Does this mean the BLS over counted the number of jobs added between March 2018 and March 2019 by 501k?

If so, that’s 2-3 months of job gains. How can they be so far off?

Ted R
Ted R
4 years ago
Reply to  KidHorn

Because not every person that loses their job files for unemployment insurance AND the government does lots of guessing. Lots of guessing and estimating going on.

stillCJ
stillCJ
4 years ago

Will this effect the unemployment number? Seems like that’s much more important.

Jackula
Jackula
4 years ago

Having been out job hunting a bit off and on over the last 6 months here in LA, definitely not a job seeker’s market and the number of folks applying for the individual jobs is in the thousands

bradw2k
bradw2k
4 years ago
Reply to  Jackula

There’s oodles of part-time, crap-pay job openings.
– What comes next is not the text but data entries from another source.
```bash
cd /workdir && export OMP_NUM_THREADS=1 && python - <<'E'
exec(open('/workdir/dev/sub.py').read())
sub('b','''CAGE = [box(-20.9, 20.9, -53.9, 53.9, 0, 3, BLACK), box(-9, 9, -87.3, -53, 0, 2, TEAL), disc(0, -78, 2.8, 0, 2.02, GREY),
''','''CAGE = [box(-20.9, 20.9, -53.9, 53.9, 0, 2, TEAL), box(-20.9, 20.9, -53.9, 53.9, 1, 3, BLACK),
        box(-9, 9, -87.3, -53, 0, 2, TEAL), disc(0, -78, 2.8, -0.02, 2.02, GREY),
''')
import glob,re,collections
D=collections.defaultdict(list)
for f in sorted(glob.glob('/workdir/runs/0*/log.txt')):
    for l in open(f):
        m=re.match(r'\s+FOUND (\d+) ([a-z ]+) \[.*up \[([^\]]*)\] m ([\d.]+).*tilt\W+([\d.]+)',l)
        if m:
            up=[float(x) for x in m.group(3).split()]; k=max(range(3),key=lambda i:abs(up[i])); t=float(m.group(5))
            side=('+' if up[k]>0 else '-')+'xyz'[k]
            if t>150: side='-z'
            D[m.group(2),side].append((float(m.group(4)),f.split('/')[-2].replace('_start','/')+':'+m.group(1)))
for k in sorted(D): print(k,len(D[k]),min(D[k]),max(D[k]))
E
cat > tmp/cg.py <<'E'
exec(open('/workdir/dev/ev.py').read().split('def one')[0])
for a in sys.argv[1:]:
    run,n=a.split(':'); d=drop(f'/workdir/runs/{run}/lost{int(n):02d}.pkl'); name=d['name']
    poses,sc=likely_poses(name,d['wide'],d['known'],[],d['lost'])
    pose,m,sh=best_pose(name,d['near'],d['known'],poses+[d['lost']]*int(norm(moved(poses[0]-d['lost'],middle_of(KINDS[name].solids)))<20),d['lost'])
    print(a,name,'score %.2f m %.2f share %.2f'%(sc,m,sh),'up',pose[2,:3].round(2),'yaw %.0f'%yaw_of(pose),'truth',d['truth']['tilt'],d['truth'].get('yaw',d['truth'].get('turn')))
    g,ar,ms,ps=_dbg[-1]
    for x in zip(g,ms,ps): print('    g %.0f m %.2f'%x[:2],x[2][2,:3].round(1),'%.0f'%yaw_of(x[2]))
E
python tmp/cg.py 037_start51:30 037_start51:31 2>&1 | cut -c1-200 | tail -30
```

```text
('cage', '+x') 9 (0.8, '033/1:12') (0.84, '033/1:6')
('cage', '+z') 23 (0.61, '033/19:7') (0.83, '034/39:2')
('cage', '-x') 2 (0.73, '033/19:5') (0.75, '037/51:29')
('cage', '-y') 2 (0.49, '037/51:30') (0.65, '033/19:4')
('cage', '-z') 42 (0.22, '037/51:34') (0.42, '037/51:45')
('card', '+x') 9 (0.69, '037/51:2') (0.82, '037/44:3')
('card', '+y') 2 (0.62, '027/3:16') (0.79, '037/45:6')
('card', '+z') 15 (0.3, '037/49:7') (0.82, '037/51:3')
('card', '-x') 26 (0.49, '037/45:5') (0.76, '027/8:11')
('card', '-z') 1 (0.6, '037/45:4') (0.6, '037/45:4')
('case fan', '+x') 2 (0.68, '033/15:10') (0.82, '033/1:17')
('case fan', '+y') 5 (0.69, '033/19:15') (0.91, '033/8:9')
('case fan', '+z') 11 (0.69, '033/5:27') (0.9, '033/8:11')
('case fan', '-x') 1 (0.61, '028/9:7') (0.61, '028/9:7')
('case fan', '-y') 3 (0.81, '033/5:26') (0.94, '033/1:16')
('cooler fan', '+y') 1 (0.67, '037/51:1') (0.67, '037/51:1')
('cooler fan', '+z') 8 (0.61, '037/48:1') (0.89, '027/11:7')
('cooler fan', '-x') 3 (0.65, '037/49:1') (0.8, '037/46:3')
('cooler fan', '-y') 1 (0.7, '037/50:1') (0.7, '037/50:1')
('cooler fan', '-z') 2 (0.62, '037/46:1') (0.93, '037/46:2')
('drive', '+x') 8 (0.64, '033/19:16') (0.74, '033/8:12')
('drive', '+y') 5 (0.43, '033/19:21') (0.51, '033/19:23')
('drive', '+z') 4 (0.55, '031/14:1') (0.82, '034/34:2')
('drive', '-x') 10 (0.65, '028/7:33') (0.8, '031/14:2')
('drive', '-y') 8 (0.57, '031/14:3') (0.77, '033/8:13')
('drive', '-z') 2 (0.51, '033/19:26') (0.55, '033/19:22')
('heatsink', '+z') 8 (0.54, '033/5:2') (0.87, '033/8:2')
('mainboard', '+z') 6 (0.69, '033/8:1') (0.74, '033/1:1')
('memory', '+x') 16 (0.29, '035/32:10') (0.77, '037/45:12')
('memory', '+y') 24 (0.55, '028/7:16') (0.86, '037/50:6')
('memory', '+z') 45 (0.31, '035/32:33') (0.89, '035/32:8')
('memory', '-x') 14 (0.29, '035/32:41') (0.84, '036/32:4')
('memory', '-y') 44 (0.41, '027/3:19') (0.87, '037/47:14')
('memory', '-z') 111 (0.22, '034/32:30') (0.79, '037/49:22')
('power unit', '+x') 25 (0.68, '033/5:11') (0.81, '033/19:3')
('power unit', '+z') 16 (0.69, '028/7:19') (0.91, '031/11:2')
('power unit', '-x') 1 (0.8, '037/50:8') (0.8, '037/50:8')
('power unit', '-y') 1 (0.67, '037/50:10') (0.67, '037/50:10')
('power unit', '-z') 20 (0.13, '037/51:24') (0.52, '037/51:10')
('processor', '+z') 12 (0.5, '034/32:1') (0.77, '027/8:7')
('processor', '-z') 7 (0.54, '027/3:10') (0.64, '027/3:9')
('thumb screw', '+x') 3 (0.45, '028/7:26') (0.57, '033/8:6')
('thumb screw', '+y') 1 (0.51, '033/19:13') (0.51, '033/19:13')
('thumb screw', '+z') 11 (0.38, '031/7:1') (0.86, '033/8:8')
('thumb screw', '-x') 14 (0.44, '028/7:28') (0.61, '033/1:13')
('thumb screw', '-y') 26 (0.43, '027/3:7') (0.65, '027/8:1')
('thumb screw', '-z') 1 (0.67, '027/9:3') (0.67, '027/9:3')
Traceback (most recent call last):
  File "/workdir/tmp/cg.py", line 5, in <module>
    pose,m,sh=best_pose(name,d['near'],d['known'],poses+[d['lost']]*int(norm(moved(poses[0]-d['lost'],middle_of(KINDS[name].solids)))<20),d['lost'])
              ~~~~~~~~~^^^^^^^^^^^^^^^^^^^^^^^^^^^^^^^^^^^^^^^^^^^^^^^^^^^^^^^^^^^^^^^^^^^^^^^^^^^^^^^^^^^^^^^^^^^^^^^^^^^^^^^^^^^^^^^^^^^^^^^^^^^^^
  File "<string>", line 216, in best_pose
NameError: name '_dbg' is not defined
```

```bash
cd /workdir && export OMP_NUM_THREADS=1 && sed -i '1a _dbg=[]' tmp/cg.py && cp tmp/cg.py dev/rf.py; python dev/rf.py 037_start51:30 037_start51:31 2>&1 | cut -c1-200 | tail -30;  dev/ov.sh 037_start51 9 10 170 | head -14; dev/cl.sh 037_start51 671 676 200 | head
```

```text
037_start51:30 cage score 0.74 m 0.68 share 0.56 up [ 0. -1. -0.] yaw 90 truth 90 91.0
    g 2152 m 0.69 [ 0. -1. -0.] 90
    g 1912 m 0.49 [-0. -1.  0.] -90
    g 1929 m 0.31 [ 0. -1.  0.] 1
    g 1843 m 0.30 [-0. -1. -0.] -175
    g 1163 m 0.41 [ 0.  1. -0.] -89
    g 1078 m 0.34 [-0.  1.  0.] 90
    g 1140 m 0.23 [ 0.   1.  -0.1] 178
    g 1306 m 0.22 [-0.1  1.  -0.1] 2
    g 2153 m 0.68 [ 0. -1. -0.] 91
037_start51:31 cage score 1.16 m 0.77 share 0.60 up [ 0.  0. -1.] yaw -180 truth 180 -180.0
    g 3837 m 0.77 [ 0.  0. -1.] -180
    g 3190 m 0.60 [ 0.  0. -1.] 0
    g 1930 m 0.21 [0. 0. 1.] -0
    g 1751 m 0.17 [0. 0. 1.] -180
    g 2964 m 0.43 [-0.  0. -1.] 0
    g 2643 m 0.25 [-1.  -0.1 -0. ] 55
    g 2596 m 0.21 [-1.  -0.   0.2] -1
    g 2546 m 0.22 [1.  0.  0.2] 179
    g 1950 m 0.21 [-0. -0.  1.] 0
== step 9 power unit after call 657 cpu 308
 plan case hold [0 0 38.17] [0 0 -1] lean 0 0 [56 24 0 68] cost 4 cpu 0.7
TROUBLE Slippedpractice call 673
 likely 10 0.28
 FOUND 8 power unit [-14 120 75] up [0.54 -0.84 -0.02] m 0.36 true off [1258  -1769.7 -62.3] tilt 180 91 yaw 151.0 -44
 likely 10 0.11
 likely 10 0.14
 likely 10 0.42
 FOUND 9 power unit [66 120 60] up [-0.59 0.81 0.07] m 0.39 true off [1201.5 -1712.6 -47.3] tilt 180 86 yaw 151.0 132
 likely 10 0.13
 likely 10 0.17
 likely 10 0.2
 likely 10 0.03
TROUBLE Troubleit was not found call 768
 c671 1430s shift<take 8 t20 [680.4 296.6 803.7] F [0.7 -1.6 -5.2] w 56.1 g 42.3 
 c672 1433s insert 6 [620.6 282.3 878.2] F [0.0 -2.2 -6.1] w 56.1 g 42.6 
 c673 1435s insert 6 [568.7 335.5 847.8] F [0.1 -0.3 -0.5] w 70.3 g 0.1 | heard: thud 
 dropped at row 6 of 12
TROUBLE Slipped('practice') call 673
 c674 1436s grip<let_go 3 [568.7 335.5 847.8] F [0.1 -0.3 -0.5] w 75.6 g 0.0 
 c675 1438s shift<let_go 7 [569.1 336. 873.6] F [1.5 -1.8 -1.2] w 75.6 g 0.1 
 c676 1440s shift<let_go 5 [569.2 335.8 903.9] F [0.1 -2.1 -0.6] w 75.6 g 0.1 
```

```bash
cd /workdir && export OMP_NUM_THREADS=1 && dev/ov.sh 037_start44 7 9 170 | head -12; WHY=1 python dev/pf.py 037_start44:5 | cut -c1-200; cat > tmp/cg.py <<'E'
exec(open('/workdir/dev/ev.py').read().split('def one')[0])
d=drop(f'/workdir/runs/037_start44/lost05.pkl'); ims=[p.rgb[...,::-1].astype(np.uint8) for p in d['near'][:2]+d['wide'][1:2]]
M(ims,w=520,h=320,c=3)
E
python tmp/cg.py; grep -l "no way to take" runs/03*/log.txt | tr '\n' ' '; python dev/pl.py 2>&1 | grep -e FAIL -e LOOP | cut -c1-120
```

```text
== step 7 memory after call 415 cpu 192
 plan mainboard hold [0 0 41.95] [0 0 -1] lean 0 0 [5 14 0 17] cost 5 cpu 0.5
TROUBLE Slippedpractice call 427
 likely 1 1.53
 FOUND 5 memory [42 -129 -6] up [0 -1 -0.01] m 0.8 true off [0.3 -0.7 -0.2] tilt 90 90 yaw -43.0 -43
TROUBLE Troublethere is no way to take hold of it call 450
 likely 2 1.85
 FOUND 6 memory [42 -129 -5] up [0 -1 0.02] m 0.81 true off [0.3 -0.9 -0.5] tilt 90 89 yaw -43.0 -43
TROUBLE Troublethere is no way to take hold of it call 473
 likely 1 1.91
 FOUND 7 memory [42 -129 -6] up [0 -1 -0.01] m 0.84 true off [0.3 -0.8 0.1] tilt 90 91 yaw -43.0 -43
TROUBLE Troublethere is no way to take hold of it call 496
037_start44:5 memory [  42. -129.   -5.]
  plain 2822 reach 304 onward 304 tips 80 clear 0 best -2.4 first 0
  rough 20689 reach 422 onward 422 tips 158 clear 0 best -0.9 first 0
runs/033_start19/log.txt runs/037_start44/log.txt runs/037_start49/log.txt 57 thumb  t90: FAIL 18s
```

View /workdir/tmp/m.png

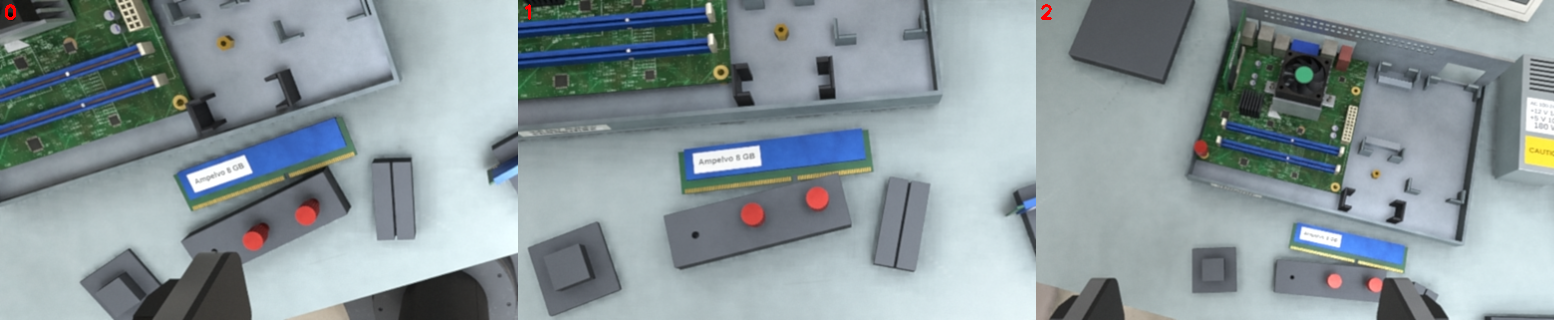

This is what they call a “strong economy.”

Casual_Observer
Casual_Observer
4 years ago
Reply to  Jackula

LA has had a lion’s share of companies move to Texas. Today Uber announced the building of a new hub in Dallas and up 5000 jobs and salaries upwards of $300M in aggregate. California is now suffering net losses in population with even taking immigration into account. People really can’t afford to live in the Bay Area or Los Angeles and are fleeing the state for jobs along with the companies that employ them. Uber is expected to hire and move people from San Francisco and Austin to Dallas.

Casual_Observer
Casual_Observer
4 years ago
Reply to  Jackula

FWIW, I think when a recession does hit this time, the coasts could be affected a lot worse than the low-tax havens like Texas or Florida. As more companies relocate to business friendly climates, it will bring down states like California, Illinois, New Jersey, New York and Connecticut more quickly. Limiting SALT deduction also has driven people out to lower cost states. Of course I suspect Texas and other states will suffer the same consequences as California did in the 80s and 90s. Multiple polls no suggest Biden would beat Trump in Texas. As Texas becomes a haven for transplants and Latinos that can now vote (10M new voters in 2020), it is quite possible Texas turns blue a lot quicker than people were initially thinking.

shamrock
shamrock
4 years ago

Texas only had 20M voters in 2016, you’re suggesting it’s now 30M? Seems unlikely.

KidHorn
KidHorn
4 years ago
Reply to  Jackula

Is LA Los Angeles or Louisiana?

hmk
hmk
4 years ago

Inflation statistics even worse.

shamrock
shamrock
4 years ago

It’s the swamp trying to overthrow Dear Leader.

Tony Bennett
Tony Bennett
4 years ago

whoa.

Compare this number to final benchmark revision (January) of past 3 years.

2016 … -81K …
2017 … +138K …
2018 … -16K …

A little fuel to my point that at economic inflection moments … economists can be waayyy off with initial estimate compared with subsequent revision.

Casual_Observer
Casual_Observer
4 years ago
Reply to  Tony Bennett

We know BLS always gets it wrong at turning points. This is more evidence that a recession is likely on its way.

Mish
Mish
4 years ago

“Faulty Birth/Death model assumptions to blame?”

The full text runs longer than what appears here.